Cloud doesn't mean VPS. VPS doesn't mean cloud. As I said before, having a virtual private server environment is not a pre-requisite for cloud hosting. Also, not all VPS solutions fit my definition of cloud as they don't allow for rapid deployments and resource adjustments.
It's important to remember that cloud hosting is a marketing term. As for the technology of cloud, it's what you make of it. You should be looking to reduce costs, solidify availability and increase performance every day. If the ideals of cloud hosting help you do that, it might be the right option for you.
Regardless of the type of hosting you're using — dedicated or cloud — it's important to take network interface security seriously. Most often, threats from the internet are the only ones mentioned. However, if you share a private network with other customers, you have just as much risk on that interface.
Many cloud providers allow you access to a private network environment where you can exchange data with other instances or other services offered by the provider. The convenience of this access comes with a price: other instances can access your instance on the private network just as easily as they could on the public interface.
Here are some security tips for your private interfaces:
Disable the private interface
This one is pretty simple. If you have only one instance or server, and you don't need to communicate privately with any other instances, just disable the interface. Remember to configure your networking scripts to leave the interface disabled after reboots.
Use packet filtering
The actual mechanism will vary based on your operating system, but filtering packets is the one of the simplest ways to secure your private interface. You can take some different approaches with them, but I find the easiest method is to allow access from your other instances and reject all other traffic.
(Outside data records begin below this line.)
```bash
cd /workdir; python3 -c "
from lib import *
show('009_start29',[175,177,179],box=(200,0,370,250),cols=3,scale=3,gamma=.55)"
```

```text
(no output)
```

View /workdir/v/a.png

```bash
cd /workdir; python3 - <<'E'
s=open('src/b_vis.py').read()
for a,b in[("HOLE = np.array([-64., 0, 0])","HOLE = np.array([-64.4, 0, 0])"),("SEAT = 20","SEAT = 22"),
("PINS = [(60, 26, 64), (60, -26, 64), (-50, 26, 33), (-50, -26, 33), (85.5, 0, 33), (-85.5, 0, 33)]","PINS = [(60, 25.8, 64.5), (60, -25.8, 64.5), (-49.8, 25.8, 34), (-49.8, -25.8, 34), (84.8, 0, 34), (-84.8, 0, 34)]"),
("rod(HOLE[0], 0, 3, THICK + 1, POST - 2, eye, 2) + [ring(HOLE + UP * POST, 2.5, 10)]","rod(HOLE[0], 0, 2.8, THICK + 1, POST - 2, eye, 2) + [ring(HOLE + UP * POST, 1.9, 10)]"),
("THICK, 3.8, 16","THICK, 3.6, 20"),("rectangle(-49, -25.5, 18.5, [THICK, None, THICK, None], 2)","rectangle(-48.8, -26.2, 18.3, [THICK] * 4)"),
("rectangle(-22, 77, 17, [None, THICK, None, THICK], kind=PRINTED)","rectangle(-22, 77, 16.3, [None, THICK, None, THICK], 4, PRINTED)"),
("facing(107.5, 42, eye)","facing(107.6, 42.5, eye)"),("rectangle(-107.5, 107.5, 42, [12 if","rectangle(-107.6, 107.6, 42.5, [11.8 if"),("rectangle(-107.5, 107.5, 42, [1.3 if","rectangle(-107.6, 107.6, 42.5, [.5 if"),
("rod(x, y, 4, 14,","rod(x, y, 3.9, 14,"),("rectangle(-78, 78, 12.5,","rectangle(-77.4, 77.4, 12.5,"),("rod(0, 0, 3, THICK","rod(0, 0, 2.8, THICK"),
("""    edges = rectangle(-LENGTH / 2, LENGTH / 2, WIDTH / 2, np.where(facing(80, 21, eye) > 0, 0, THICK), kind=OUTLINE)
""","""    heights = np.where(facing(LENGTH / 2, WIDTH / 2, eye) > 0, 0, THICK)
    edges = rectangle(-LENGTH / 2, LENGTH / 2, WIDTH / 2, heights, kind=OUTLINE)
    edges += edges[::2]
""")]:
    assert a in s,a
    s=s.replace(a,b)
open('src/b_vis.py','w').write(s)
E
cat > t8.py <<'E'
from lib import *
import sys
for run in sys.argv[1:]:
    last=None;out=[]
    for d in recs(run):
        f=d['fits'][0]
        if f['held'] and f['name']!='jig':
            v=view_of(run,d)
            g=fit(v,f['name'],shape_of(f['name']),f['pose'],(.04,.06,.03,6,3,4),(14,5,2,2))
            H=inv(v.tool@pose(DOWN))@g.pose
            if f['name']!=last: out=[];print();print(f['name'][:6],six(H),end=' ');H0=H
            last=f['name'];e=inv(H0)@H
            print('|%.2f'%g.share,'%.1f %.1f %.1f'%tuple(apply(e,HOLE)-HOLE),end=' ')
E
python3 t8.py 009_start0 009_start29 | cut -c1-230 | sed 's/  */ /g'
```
For additional security, you can limit access based on ports as well as source IP addresses. This could prevent an attacker from having easy access to your other instances if they're able to break into one of them.
Configure your daemons to listen on the appropriate interfaces
If there are services that don't need to be listening on the private network, don't allow them to listen on your private interface. For example, MySQL might need to listen on the private interface so the web server can talk to it, but apache won't need to listen on the private interface. This reduces the profile of your instance on the private network and makes it a less likely target for attack.
Use hosts.allow and hosts.deny
Many new systems administrators forget about how handy tcpwrappers can be for limiting access. If your firewall is down in error, host.allow and hosts.deny could be an extra layer of protection. It's important to ensure that the daemons you are attempting to control are build with tcpwrappers support. Daemons like sshd support it, but apache and MySQL do not.
Encrypt all traffic on the private network
Just because it's called a «private» network doesn't mean that your traffic can traverse the network privately. You should always err on the side of caution and encrypt all traffic traversing the private network. You can use ssh tunnels, stunnel, or the built-in SSL features found in most daemons.
This also brings up an important point: you should know how your provider's private network works. Are there safeguards to prevent sniffing? Could someone else possibly ARP spoof your instance's private IP addresses? Is your private network's subnet shared among many customers?
With all of that said, it's also very important to have proper change control policies so that administrators working after you are fully aware of the security measures in place and why they are important. This will ensure that all of the administrators on your instances will understand the security of the system and they should be able to make sensible adjustments later for future functionality.